Я растерялась: кто бы мог подумать, что я, оказывается, планировала эту самую ревизию на завтра!

– Не страшно, доктор Брэбьи, – замурчал и заулыбался управляющий. Планы, они на то и есть, чтобы меняться. Право, не страшно. Даже лучше для меня – я еще разок просмотрю всю отчетность и книги.

Английская тетушка поглощала цыпленка. Молча и с нескрываемым вожделением, как если бы здесь она была абсолютно одна.

Остальные тоже занялись принятием пищи. Жан-Пьер суетился возле леди Бруксвилл. Глиссе подкладывал себе и подливал вина. Рейно и конюх энергично орудовали ножами и вилками и по части выпивки едва ли отставали от управляющего. Сале не пил вообще. Моник забытым изваянием уныло высилась в углу столовой с норковой шубой в обнимку. Да и обо мне, похоже, тоже все вроде бы забыли.

Наконец Рейно нарушил тишину, предложив всем перебраться в курительную комнату.

– И заодно принять по глоточку виски, – добавил он.

– Что ж, неплохо для пищеварения, племянничек, – с фарфоровой улыбкой заметила, поднимаясь из-за стола, английская тетушка, насытившаяся и, хотелось верить, подобревшая.

Мужчины дружно вскочили. Я осталась сидеть и торопливо соображала, как вести себя дальше.

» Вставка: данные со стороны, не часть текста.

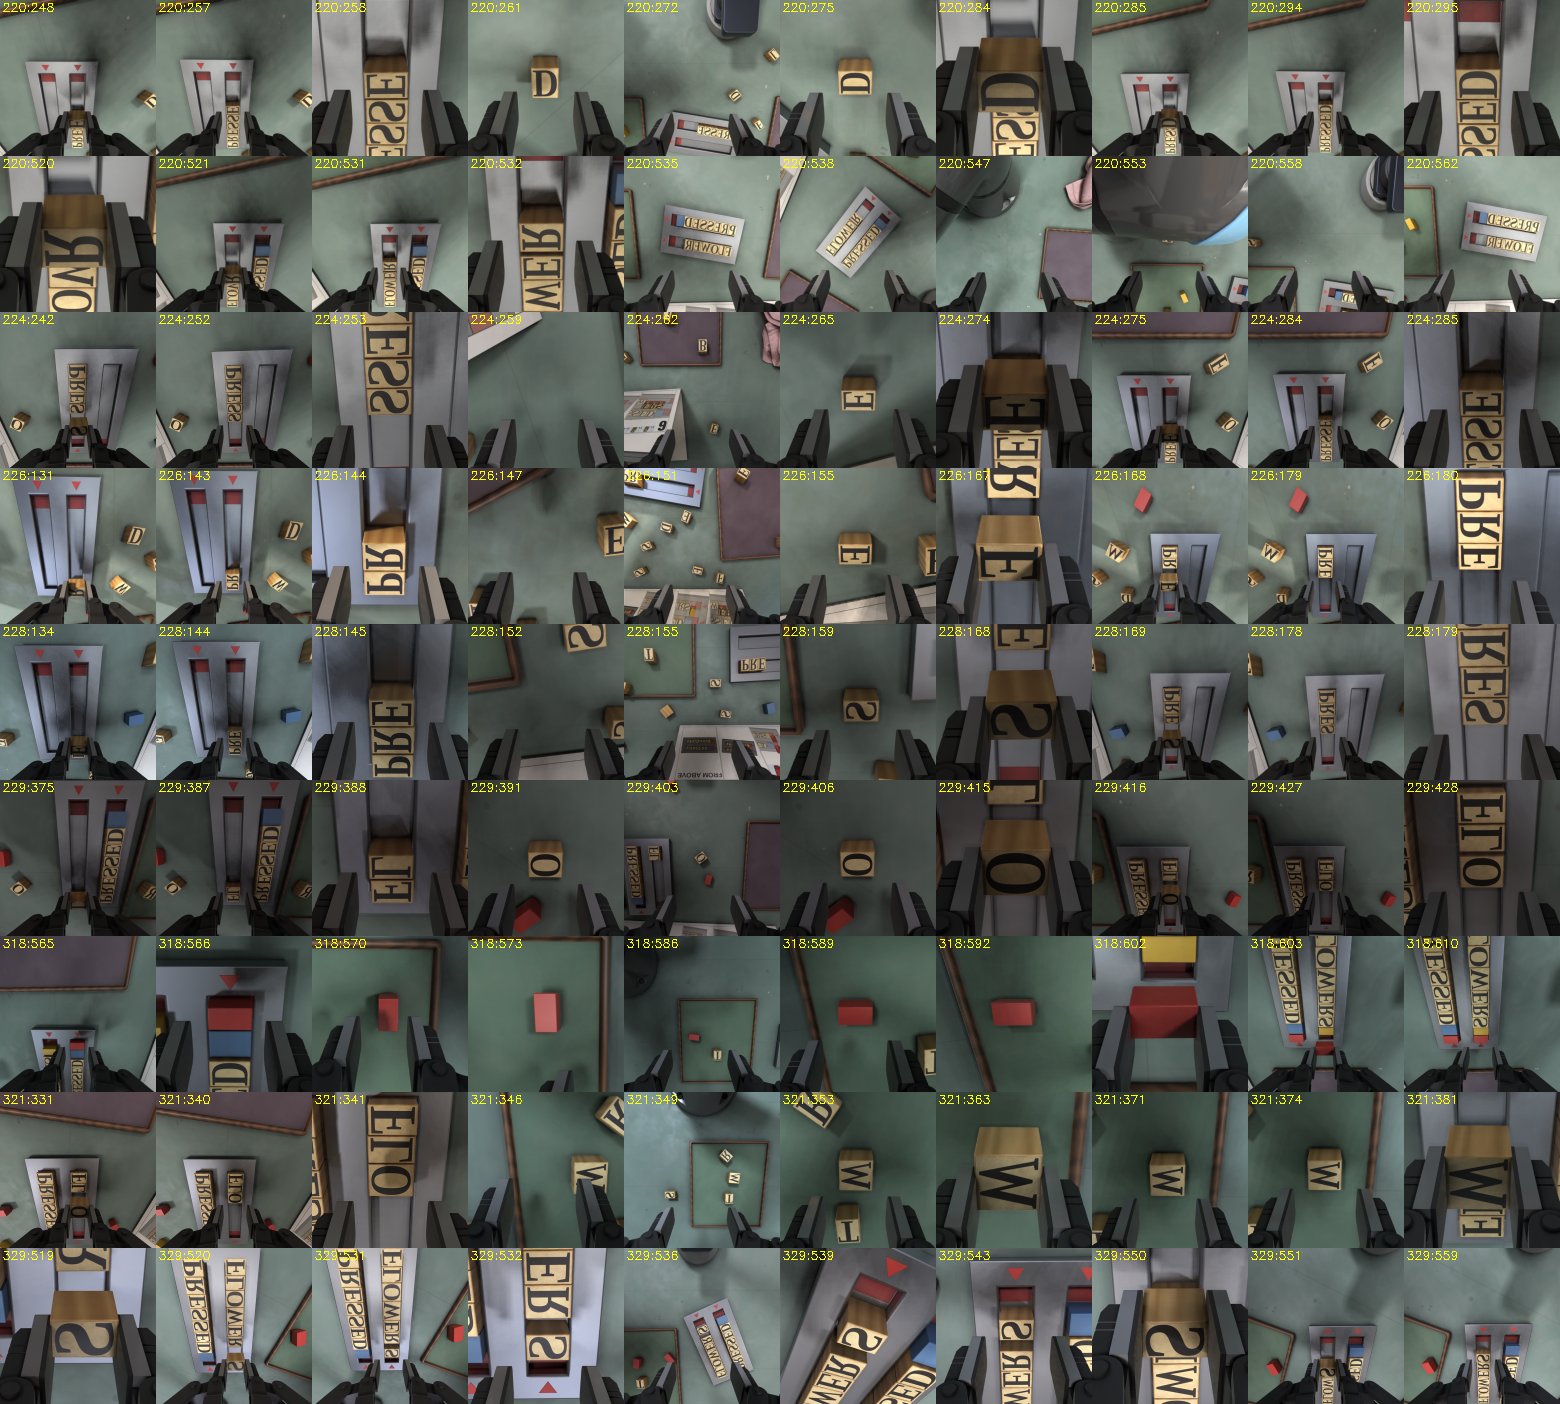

– Впрочем, и по два глоточка на сон грядущий не помешает, – добавила леди Бруксвилл и покосилась на огромную серебряную вазу с фруктами в центре стола.

Я машинально проследила за ее взглядом и вдруг физически почувствовала: как же страстно этому тщедушному злобному существу хочется схватить и румяный персик, и эти груши, и светящийся виноград, убежать с ними, а потом есть в одиночку, долго и медленно наслаждаясь ароматом, спелостью, сочной нежной мякотью…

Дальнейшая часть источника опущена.